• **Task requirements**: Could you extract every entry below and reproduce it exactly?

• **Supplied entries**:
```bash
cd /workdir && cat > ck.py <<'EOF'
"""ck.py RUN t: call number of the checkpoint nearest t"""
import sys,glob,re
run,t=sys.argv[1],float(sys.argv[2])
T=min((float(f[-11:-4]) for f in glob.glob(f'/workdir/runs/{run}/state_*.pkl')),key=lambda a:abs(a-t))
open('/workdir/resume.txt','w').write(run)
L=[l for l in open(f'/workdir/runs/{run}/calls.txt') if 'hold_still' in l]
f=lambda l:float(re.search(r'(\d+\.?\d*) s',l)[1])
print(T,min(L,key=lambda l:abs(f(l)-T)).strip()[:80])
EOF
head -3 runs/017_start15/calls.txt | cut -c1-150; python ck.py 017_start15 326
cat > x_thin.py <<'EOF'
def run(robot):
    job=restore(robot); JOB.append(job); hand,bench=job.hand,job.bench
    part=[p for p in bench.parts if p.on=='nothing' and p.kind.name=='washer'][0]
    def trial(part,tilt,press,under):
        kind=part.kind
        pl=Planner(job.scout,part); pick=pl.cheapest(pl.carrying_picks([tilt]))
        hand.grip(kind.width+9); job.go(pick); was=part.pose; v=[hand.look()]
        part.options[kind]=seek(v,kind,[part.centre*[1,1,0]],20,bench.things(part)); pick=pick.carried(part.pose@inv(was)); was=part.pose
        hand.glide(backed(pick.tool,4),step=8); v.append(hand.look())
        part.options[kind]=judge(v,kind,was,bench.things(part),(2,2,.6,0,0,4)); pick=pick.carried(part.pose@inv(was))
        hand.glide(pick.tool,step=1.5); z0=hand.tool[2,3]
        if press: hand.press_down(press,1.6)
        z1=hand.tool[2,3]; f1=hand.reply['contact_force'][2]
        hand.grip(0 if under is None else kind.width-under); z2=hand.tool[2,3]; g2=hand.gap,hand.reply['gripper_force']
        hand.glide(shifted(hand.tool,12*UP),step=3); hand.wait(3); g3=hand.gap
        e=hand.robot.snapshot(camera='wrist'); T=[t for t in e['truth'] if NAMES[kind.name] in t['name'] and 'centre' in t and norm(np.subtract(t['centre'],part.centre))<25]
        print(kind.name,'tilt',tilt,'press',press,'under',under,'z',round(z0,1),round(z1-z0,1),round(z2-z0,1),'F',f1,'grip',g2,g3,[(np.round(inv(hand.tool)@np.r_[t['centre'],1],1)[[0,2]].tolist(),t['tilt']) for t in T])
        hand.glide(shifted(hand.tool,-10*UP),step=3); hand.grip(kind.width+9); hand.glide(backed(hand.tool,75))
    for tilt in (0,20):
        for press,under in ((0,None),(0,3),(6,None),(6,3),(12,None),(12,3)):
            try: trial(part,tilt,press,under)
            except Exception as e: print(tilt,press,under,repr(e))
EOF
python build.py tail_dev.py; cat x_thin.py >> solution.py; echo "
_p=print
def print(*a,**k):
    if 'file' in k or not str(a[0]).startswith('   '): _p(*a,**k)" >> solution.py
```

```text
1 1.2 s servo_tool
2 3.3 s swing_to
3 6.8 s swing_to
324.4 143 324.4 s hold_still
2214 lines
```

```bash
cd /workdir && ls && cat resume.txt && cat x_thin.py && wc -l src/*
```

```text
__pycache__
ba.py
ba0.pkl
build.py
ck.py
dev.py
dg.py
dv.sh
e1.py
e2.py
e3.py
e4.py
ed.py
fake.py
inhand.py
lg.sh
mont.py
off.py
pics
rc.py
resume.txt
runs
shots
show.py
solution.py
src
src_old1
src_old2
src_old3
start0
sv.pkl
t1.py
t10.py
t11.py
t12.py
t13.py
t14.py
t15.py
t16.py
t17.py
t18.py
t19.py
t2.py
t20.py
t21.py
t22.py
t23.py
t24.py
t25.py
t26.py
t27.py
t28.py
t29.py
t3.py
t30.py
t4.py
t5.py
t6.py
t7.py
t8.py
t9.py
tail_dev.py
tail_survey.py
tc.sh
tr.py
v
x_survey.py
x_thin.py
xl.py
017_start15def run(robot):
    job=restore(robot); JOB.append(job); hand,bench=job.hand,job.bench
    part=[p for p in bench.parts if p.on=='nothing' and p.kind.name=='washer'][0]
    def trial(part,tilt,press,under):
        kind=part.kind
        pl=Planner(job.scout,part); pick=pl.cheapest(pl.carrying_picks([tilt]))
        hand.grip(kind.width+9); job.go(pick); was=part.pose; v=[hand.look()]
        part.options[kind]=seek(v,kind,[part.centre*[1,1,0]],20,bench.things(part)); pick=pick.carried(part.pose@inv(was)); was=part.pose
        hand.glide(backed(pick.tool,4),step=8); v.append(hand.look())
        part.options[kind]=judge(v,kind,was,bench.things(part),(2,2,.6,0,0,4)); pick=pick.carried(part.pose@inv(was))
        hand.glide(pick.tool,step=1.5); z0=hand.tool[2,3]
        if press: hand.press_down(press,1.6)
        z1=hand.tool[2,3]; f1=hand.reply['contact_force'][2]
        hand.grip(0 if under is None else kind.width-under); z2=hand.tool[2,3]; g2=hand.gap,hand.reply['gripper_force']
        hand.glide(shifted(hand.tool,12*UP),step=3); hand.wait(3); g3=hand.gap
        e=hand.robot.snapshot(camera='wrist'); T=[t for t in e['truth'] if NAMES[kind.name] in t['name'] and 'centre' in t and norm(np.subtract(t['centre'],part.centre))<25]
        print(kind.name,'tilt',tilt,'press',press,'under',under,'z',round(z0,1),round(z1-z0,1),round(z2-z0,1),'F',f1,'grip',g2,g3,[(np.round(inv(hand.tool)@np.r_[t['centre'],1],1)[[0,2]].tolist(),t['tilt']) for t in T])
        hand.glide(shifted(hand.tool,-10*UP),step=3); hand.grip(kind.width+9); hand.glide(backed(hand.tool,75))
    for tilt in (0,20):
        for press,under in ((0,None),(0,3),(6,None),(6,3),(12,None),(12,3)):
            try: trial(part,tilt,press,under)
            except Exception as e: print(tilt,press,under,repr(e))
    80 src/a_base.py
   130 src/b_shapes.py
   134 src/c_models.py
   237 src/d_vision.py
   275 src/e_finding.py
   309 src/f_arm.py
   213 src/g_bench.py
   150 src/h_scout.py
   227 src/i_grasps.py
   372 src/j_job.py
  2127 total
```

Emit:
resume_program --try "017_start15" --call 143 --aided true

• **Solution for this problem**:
```bash
cd /workdir && cat > ck.py <<'EOF'
"""ck.py RUN t: call number of the checkpoint nearest t"""
import sys,glob,re
run,t=sys.argv[1],float(sys.argv[2])
T=min((float(f[-11:-4]) for f in glob.glob(f'/workdir/runs/{run}/state_*.pkl')),key=lambda a:abs(a-t))
open('/workdir/resume.txt','w').write(run)
L=[l for l in open(f'/workdir/runs/{run}/calls.txt') if 'hold_still' in l]
f=lambda l:float(re.search(r'(\d+\.?\d*) s',l)[1])
print(T,min(L,key=lambda l:abs(f(l)-T)).strip()[:80])
EOF
head -3 runs/017_start15/calls.txt | cut -c1-150; python ck.py 017_start15 326
cat > x_thin.py <<'EOF'
def run(robot):
    job=restore(robot); JOB.append(job); hand,bench=job.hand,job.bench
    part=[p for p in bench.parts if p.on=='nothing' and p.kind.name=='washer'][0]
    def trial(part,tilt,press,under):
        kind=part.kind
        pl=Planner(job.scout,part); pick=pl.cheapest(pl.carrying_picks([tilt]))
        hand.grip(kind.width+9); job.go(pick); was=part.pose; v=[hand.look()]
        part.options[kind]=seek(v,kind,[part.centre*[1,1,0]],20,bench.things(part)); pick=pick.carried(part.pose@inv(was)); was=part.pose
        hand.glide(backed(pick.tool,4),step=8); v.append(hand.look())
        part.options[kind]=judge(v,kind,was,bench.things(part),(2,2,.6,0,0,4)); pick=pick.carried(part.pose@inv(was))
        hand.glide(pick.tool,step=1.5); z0=hand.tool[2,3]
        if press: hand.press_down(press,1.6)
        z1=hand.tool[2,3]; f1=hand.reply['contact_force'][2]
        hand.grip(0 if under is None else kind.width-under); z2=hand.tool[2,3]; g2=hand.gap,hand.reply['gripper_force']
        hand.glide(shifted(hand.tool,12*UP),step=3); hand.wait(3); g3=hand.gap
        e=hand.robot.snapshot(camera='wrist'); T=[t for t in e['truth'] if NAMES[kind.name] in t['name'] and 'centre' in t and norm(np.subtract(t['centre'],part.centre))<25]
        print(kind.name,'tilt',tilt,'press',press,'under',under,'z',round(z0,1),round(z1-z0,1),round(z2-z0,1),'F',f1,'grip',g2,g3,[(np.round(inv(hand.tool)@np.r_[t['centre'],1],1)[[0,2]].tolist(),t['tilt']) for t in T])
        hand.glide(shifted(hand.tool,-10*UP),step=3); hand.grip(kind.width+9); hand.glide(backed(hand.tool,75))
    for tilt in (0,20):
        for press,under in ((0,None),(0,3),(6,None),(6,3),(12,None),(12,3)):
            try: trial(part,tilt,press,under)
            except Exception as e: print(tilt,press,under,repr(e))
EOF
python build.py tail_dev.py; cat x_thin.py >> solution.py; echo "
_p=print
def print(*a,**k):
    if 'file' in k or not str(a[0]).startswith('   '): _p(*a,**k)" >> solution.py
```

```text
1 1.2 s servo_tool
2 3.3 s swing_to
3 6.8 s swing_to
324.4 143 324.4 s hold_still
2214 lines
```

```bash
cd /workdir && ls && cat resume.txt && cat x_thin.py && wc -l src/*
```

```text
__pycache__
ba.py
ba0.pkl
build.py
ck.py
dev.py
dg.py
dv.sh
e1.py
e2.py
e3.py
e4.py
ed.py
fake.py
inhand.py
lg.sh
mont.py
off.py
pics
rc.py
resume.txt
runs
shots
show.py
solution.py
src
src_old1
src_old2
src_old3
start0
sv.pkl
t1.py
t10.py
t11.py
t12.py
t13.py
t14.py
t15.py
t16.py
t17.py
t18.py
t19.py
t2.py
t20.py
t21.py
t22.py
t23.py
t24.py
t25.py
t26.py
t27.py
t28.py
t29.py
t3.py
t30.py
t4.py
t5.py
t6.py
t7.py
t8.py
t9.py
tail_dev.py
tail_survey.py
tc.sh
tr.py
v
x_survey.py
x_thin.py
xl.py
017_start15def run(robot):
    job=restore(robot); JOB.append(job); hand,bench=job.hand,job.bench
    part=[p for p in bench.parts if p.on=='nothing' and p.kind.name=='washer'][0]
    def trial(part,tilt,press,under):
        kind=part.kind
        pl=Planner(job.scout,part); pick=pl.cheapest(pl.carrying_picks([tilt]))
        hand.grip(kind.width+9); job.go(pick); was=part.pose; v=[hand.look()]
        part.options[kind]=seek(v,kind,[part.centre*[1,1,0]],20,bench.things(part)); pick=pick.carried(part.pose@inv(was)); was=part.pose
        hand.glide(backed(pick.tool,4),step=8); v.append(hand.look())
        part.options[kind]=judge(v,kind,was,bench.things(part),(2,2,.6,0,0,4)); pick=pick.carried(part.pose@inv(was))
        hand.glide(pick.tool,step=1.5); z0=hand.tool[2,3]
        if press: hand.press_down(press,1.6)
        z1=hand.tool[2,3]; f1=hand.reply['contact_force'][2]
        hand.grip(0 if under is None else kind.width-under); z2=hand.tool[2,3]; g2=hand.gap,hand.reply['gripper_force']
        hand.glide(shifted(hand.tool,12*UP),step=3); hand.wait(3); g3=hand.gap
        e=hand.robot.snapshot(camera='wrist'); T=[t for t in e['truth'] if NAMES[kind.name] in t['name'] and 'centre' in t and norm(np.subtract(t['centre'],part.centre))<25]
        print(kind.name,'tilt',tilt,'press',press,'under',under,'z',round(z0,1),round(z1-z0,1),round(z2-z0,1),'F',f1,'grip',g2,g3,[(np.round(inv(hand.tool)@np.r_[t['centre'],1],1)[[0,2]].tolist(),t['tilt']) for t in T])
        hand.glide(shifted(hand.tool,-10*UP),step=3); hand.grip(kind.width+9); hand.glide(backed(hand.tool,75))
    for tilt in (0,20):
        for press,under in ((0,None),(0,3),(6,None),(6,3),(12,None),(12,3)):
            try: trial(part,tilt,press,under)
            except Exception as e: print(tilt,press,under,repr(e))
    80 src/a_base.py
   130 src/b_shapes.py
   134 src/c_models.py
   237 src/d_vision.py
   275 src/e_finding.py
   309 src/f_arm.py
   213 src/g_bench.py
   150 src/h_scout.py
   227 src/i_grasps.py
   372 src/j_job.py
  2127 total
```

Emit:
resume_program --try "017_start15" --call 143 --aided true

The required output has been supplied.